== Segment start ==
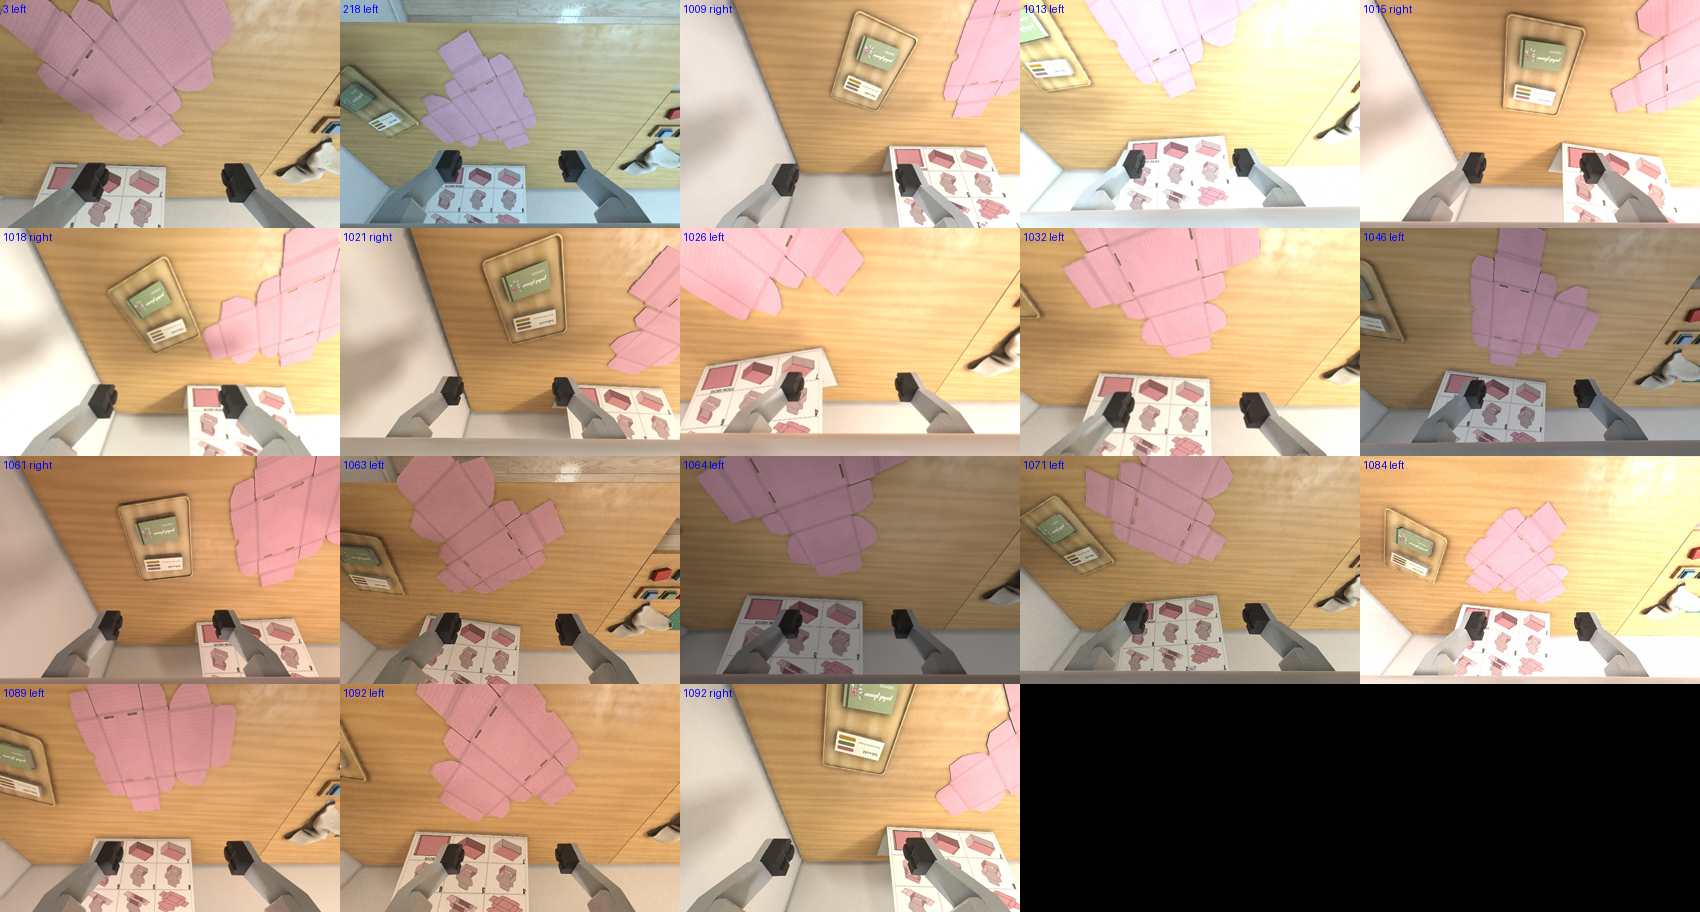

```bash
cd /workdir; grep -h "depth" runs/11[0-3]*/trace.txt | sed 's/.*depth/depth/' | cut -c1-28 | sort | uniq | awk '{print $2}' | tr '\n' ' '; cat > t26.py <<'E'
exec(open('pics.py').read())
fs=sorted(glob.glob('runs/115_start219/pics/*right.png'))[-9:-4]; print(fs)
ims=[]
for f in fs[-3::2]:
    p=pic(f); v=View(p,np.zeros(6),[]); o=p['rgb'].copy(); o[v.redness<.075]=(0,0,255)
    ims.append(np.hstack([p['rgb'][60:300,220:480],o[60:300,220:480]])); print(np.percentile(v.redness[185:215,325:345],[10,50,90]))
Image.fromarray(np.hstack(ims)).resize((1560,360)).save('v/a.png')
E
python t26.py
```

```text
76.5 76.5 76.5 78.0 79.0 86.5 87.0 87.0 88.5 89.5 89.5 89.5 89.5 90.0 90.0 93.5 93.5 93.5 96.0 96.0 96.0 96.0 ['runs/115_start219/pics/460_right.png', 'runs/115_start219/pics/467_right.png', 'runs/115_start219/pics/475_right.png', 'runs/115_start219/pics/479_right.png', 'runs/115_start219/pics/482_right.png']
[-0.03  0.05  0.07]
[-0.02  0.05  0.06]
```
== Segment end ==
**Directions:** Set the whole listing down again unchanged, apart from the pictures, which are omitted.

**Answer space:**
```bash
cd /workdir; grep -h "depth" runs/11[0-3]*/trace.txt | sed 's/.*depth/depth/' | cut -c1-28 | sort | uniq | awk '{print $2}' | tr '\n' ' '; cat > t26.py <<'E'
exec(open('pics.py').read())
fs=sorted(glob.glob('runs/115_start219/pics/*right.png'))[-9:-4]; print(fs)
ims=[]
for f in fs[-3::2]:
    p=pic(f); v=View(p,np.zeros(6),[]); o=p['rgb'].copy(); o[v.redness<.075]=(0,0,255)
    ims.append(np.hstack([p['rgb'][60:300,220:480],o[60:300,220:480]])); print(np.percentile(v.redness[185:215,325:345],[10,50,90]))
Image.fromarray(np.hstack(ims)).resize((1560,360)).save('v/a.png')
E
python t26.py
```

```text
76.5 76.5 76.5 78.0 79.0 86.5 87.0 87.0 88.5 89.5 89.5 89.5 89.5 90.0 90.0 93.5 93.5 93.5 96.0 96.0 96.0 96.0 ['runs/115_start219/pics/460_right.png', 'runs/115_start219/pics/467_right.png', 'runs/115_start219/pics/475_right.png', 'runs/115_start219/pics/479_right.png', 'runs/115_start219/pics/482_right.png']
[-0.03  0.05  0.07]
[-0.02  0.05  0.06]
```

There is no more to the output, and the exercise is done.